Another ruble devaluation expected in Belarus
- 3.03.2009, 10:41
During a visit of the IMF mission, experts say the ruble will face new devaluation.
“I think the experts will estimate the development of the crisis in Belarus, how the previous arrangements are being fulfilled,” former head of the National Bank of Belarus Stanislau Bahdankevich told “Belorusski Partizan”.
As the expert says, the Belarusian authorities spend loans only for consumption.
“Gold and foreign currency reserves are wasted,” Stanislau Bahdankevich thinks. “The volume of the gold and foreign currency reserves doesn’t decline, but they are being wasted. All loans (from Russia and Venezuela) were spent to support the rate of the Belarusian ruble that is totally incorrect in my opinion. We spend gold and foreign currency reserves only for consumption. I think the IMF mission will recommend further liberalization.”
According to Stanislau Bahdankevich, the Belarusian authorities will devalue the ruble again.

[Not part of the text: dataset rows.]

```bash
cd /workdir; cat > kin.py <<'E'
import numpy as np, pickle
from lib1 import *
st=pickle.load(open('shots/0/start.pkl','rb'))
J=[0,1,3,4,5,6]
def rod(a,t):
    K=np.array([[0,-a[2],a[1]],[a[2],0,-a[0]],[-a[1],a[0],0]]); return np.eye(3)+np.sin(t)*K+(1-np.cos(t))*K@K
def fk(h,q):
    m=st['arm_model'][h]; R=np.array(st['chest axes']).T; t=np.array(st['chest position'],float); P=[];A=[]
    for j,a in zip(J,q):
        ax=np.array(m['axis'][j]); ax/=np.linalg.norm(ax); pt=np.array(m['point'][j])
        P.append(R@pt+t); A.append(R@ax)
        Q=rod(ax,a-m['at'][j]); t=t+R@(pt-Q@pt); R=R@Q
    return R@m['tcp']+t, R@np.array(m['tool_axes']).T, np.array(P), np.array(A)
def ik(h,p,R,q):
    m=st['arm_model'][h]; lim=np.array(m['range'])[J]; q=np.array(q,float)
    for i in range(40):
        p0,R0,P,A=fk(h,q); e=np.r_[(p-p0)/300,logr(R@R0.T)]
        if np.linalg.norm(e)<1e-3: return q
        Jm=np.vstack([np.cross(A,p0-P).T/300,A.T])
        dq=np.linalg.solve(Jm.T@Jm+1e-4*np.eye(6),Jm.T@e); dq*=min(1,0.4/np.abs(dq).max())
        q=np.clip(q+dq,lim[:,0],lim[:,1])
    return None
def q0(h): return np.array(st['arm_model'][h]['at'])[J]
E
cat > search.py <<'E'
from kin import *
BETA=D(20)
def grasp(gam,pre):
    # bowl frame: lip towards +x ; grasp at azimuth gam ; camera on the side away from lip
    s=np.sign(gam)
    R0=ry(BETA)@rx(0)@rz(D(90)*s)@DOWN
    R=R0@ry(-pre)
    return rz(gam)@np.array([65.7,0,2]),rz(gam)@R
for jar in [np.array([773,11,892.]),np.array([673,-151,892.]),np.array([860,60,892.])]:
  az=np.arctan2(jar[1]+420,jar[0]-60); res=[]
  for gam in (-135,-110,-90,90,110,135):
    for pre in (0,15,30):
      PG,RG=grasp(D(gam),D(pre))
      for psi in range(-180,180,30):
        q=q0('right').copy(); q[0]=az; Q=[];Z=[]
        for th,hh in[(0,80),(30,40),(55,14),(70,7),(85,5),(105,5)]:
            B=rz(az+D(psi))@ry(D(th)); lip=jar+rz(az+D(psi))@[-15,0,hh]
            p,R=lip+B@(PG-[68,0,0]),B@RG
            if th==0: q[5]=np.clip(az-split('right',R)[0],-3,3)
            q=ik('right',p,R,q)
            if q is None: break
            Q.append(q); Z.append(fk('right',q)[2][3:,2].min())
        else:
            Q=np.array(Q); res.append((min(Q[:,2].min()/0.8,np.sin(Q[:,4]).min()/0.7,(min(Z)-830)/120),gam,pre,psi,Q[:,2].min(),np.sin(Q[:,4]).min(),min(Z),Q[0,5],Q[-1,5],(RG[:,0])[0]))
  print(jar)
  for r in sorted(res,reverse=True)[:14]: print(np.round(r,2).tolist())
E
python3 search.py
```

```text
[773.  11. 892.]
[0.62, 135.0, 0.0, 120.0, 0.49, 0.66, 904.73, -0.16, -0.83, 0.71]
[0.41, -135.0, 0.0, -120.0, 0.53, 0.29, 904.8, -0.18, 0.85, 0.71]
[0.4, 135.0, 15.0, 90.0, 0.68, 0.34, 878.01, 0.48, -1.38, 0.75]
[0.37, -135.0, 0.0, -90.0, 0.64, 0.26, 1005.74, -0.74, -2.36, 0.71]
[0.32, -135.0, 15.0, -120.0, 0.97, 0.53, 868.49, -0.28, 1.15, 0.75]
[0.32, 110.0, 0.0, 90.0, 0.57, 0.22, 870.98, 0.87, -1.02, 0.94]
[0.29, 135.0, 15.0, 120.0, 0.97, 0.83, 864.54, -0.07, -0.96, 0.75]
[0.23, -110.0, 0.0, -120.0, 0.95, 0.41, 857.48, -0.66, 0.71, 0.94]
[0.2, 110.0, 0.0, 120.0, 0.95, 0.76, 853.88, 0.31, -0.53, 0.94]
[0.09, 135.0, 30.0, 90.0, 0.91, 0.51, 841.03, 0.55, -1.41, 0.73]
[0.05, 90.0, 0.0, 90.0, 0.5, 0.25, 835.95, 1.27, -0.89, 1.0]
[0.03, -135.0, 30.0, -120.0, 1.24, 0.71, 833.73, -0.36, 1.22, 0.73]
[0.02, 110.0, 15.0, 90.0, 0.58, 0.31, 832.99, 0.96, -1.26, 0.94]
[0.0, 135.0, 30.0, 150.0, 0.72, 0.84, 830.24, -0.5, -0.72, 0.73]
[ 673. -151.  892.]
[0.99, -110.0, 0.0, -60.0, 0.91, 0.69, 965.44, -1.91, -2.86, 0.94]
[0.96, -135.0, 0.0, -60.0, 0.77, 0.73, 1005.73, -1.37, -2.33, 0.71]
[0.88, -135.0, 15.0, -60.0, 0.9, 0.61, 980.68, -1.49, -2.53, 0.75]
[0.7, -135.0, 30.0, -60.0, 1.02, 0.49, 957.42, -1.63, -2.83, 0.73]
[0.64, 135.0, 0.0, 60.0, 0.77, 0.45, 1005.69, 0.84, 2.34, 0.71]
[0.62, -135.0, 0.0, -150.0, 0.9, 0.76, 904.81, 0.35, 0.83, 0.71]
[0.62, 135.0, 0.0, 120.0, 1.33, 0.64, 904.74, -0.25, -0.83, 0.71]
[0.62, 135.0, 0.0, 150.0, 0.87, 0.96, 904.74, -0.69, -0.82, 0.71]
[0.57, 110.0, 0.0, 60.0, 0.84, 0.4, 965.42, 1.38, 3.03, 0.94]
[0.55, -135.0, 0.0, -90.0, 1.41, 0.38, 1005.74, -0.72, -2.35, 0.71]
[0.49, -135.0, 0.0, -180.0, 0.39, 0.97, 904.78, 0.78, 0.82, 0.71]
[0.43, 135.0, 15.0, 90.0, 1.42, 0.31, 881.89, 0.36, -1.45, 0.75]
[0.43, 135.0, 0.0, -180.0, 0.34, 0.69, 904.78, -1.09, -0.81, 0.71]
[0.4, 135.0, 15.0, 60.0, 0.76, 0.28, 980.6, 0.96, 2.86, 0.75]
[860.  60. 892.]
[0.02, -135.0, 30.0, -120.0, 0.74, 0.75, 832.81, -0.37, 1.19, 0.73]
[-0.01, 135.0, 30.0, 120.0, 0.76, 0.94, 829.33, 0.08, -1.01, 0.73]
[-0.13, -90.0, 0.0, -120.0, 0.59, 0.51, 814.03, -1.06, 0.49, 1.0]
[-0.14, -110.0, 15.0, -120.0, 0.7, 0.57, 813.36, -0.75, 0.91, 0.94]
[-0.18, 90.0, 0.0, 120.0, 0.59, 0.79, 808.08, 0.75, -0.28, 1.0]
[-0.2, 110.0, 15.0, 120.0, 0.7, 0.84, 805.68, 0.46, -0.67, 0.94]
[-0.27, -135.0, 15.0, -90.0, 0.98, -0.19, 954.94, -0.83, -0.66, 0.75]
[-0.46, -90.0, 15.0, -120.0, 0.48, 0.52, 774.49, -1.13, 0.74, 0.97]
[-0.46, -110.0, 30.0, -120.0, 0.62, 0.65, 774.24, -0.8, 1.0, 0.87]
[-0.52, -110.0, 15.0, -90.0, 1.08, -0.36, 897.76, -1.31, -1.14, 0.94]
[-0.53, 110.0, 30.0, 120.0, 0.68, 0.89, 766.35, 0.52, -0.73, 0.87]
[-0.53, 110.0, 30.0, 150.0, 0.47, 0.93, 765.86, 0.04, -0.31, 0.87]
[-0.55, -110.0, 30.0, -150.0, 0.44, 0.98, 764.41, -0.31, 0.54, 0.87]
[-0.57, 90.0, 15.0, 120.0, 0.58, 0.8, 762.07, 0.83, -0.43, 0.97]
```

“I think the Belarusian authorities will take a wilful administrative decision on this issue,” the expert thinks. “It’s difficult to say anything about it. The economy needs further devaluation. I’d only insist on announcement of the new course of the economic policy, based on market economy, on market rules. The first step is reforms, real reforms, not a show; the second step may be devaluation. Reforming should have been launched 15 years ago, not today. Reforming and economy devaluation have been announced today, but in real fact the authorities interfere with economic processes, as we can see in the situation with commercial apartments.”
As it has been reported, at the beginning of the year, the IMF executive board of directors approved granting $2.46bn loan (420 per cent of Belarus’s quota in the IMF) aimed at supporting a 15-month Belarusian reform program (till April 2010). The first $788 million tranche of the credit at LIBOR +0.75% was transferred to Belarus on January 14, and the rest sum is to be transferred taking into account regular quarterly reports of the Belarusian government. The Ministry of Finance of Belarus waits for a new $400 million tranche in April 2009.
The International Monetary Fund and the Belarusian government agreed upon all conditions of the loan on December 31, 2008. The Belarusian authorities applied the IMF for a loan in October 2008.
The program of reforms, agreed upon by the Belarusian government and the IMF, provides liberalization of economy, in particular, formation of pricing, a new regime of formation of currency exchange rates (transfer to pegging the national currency to the currency basket after one-time 20% devaluation), and strong curbing of inner demand, including budget restraint and minimization of state support of banks, declining salaries in non-productive sphere.